The classical principle of causality prevalent in modernity is not useful to explain the circular causal interactions that are established in open complex systems, which are the most frequent forms of movement that predominate in nature and society. New theories, such as chaos, catastrophes, fractals, networks, can contribute to provide the theoretical and practical foundations to initiate an explanatory path to phenomena that interact differently with the environment and, therefore, they can be useful to undertake the study of these new causal relationships. The implication of epidemiology, in clinical and preventive research, should be increased and give a more global vision to health problems, evaluating and proposing effective technologies in environments with low levels of development. From stable vaccines at high temperature, to diagnostic procedures of simple application, epidemiology can favor projects guided by public health priorities from a global perspective [20-25].

The change in the paradigms has led epidemiology to consider, at the same time, the molecular, human, social and environmental levels, which allowed for the establishment of multilevel models, which allow the health-disease process to be more widely known. Within the paradigm changes, the concept of social epidemiology stands out, whose main objective is the diagnosis and search for health inequalities.
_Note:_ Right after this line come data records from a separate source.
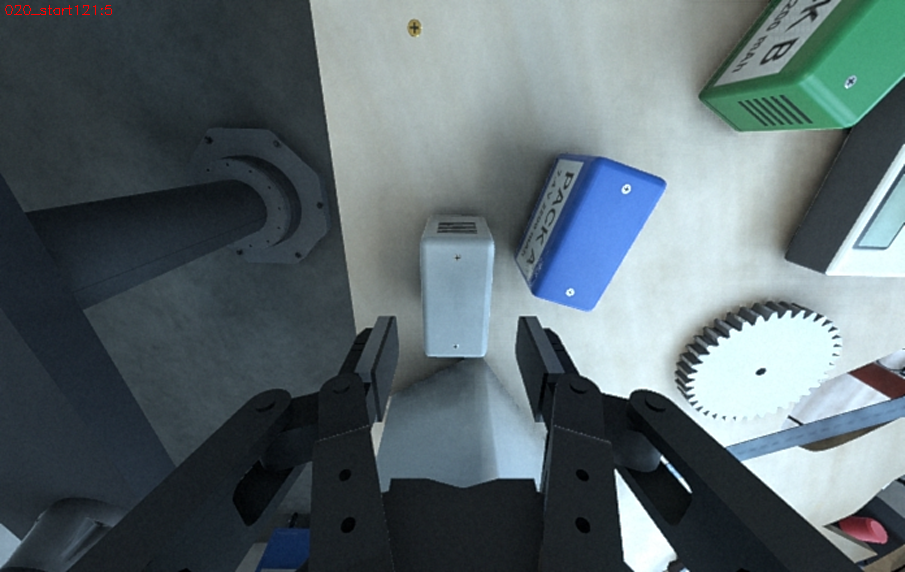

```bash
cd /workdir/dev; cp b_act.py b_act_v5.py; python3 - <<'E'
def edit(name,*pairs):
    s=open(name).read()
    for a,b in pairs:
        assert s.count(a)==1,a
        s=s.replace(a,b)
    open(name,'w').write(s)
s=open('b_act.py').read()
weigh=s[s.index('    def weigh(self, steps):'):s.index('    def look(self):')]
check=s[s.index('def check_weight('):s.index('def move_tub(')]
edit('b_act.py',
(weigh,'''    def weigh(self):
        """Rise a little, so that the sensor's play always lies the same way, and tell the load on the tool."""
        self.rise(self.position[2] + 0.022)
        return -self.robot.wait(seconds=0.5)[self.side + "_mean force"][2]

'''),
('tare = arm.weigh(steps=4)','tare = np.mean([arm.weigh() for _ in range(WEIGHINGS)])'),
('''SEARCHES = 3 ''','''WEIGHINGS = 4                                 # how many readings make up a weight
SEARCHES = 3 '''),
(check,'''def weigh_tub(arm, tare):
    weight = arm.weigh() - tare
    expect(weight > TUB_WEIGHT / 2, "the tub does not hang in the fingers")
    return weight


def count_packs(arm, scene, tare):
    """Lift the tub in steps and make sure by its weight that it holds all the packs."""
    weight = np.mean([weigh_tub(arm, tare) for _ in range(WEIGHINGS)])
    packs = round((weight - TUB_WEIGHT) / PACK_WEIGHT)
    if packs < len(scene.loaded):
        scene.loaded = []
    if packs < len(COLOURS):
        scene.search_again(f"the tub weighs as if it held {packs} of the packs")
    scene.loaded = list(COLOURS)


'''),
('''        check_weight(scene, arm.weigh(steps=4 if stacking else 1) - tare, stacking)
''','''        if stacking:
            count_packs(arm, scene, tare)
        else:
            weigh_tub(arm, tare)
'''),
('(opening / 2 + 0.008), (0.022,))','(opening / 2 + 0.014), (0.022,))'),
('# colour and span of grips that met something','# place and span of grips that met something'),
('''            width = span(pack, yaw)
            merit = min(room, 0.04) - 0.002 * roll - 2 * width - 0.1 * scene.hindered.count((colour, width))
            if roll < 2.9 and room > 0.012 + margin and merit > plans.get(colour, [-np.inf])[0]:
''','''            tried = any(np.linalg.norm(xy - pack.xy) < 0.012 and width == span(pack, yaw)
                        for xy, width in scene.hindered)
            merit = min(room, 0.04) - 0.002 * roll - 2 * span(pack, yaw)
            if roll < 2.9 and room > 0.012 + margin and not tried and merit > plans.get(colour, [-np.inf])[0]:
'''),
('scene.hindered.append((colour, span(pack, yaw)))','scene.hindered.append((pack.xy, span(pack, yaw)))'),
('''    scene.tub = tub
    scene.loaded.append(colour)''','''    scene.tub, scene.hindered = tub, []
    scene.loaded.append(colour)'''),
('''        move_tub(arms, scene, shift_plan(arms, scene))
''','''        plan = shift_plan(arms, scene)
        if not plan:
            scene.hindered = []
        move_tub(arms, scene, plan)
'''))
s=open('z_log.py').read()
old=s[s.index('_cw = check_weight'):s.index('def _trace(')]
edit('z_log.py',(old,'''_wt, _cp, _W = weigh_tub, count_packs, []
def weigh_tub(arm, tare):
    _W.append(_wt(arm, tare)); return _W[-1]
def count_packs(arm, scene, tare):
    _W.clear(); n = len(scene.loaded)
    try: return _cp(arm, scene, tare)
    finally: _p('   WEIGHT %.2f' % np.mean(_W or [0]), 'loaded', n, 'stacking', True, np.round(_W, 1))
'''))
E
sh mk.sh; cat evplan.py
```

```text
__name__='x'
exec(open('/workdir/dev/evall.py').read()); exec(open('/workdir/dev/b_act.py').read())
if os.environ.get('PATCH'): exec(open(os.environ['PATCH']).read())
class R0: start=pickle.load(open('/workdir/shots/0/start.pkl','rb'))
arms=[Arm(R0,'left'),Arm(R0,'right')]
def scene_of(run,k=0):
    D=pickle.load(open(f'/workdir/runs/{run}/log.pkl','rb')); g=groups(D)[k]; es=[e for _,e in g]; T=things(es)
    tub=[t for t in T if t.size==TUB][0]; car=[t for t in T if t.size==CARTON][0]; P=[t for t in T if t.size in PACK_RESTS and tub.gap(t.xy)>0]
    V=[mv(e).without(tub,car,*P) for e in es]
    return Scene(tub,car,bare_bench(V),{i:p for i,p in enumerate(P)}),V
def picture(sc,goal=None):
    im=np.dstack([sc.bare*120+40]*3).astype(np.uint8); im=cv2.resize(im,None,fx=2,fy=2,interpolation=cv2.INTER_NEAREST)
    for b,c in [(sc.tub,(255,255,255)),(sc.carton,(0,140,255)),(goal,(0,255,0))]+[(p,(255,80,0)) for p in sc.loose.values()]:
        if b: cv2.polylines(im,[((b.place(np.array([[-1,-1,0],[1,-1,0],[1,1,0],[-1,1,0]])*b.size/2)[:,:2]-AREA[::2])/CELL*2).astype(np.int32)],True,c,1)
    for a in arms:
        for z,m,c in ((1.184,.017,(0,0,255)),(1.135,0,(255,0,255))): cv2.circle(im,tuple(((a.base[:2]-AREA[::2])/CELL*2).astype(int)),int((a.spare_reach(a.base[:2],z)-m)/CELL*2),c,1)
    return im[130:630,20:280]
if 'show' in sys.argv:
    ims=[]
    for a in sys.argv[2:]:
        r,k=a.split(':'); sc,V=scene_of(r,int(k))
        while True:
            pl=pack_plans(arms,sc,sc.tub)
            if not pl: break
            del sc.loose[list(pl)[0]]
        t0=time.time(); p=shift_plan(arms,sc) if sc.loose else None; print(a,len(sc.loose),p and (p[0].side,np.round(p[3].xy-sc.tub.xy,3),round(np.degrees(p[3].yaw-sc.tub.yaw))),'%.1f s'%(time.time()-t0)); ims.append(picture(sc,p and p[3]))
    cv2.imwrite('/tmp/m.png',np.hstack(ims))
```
Given the emergence of multiple chronic diseases and new paradigms, such as complex adaptive systems, a good design of variables is necessary, in order to study the multiple determinants in health and take advantage of the great development in current technology that allows obtaining analytical results advanced closer to reality, so that the areas in charge take effective measures. It is a priority to raise awareness among the epidemiological community of the importance of breaking schemes and change the current paradigms, which are not allowing the results of their studies to be useful to impact the health of the community. Analyzing the above.

One might ask; will epidemiologists adapt to express themselves in a predominantly qualitative language? Will they be able to express population-related health-disease problems without the predominance of statistics; Or is it that the general tendency will be to develop a new form of quantitative epidemiology from theories and not from the thought of complexity?

The new times impose new challenges; Let us not forget that it is an area of knowledge that has historically had an eminently practical nature.